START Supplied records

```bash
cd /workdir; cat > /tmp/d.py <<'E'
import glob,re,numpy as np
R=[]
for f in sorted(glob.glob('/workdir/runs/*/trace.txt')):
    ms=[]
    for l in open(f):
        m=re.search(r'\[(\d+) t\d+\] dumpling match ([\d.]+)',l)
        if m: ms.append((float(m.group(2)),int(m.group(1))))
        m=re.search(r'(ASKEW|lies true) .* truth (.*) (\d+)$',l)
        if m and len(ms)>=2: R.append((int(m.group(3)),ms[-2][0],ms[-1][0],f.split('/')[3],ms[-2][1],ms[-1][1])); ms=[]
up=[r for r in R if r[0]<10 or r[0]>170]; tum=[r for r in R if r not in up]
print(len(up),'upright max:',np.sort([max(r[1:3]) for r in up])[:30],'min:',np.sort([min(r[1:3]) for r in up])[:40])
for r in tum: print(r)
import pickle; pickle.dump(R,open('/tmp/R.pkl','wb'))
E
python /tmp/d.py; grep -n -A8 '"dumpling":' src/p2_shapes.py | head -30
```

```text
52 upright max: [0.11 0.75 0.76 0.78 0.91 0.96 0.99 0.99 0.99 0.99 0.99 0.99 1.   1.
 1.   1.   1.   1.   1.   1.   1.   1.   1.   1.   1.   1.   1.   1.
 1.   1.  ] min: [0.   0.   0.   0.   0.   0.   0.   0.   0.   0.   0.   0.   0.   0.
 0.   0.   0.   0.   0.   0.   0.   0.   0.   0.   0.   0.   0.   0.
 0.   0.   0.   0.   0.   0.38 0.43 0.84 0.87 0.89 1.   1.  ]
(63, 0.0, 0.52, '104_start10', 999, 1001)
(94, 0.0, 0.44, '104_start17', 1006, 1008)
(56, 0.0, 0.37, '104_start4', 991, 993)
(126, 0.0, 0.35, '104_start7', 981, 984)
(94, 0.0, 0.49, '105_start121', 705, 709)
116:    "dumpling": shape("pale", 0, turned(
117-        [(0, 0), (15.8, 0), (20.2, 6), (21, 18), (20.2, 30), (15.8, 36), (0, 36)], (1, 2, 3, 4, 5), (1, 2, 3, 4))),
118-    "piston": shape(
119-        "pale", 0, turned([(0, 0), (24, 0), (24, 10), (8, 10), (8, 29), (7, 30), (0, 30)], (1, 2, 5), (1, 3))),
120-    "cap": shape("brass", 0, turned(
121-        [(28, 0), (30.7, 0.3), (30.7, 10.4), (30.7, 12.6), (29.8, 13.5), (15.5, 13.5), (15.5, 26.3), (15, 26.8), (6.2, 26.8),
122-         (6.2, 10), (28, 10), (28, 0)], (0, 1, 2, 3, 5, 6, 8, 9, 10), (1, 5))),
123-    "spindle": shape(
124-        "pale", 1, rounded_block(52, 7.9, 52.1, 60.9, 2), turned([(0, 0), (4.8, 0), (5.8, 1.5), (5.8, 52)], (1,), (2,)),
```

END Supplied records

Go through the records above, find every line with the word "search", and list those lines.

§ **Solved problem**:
        m=re.search(r'\[(\d+) t\d+\] dumpling match ([\d.]+)',l)
        m=re.search(r'(ASKEW|lies true) .* truth (.*) (\d+)$',l)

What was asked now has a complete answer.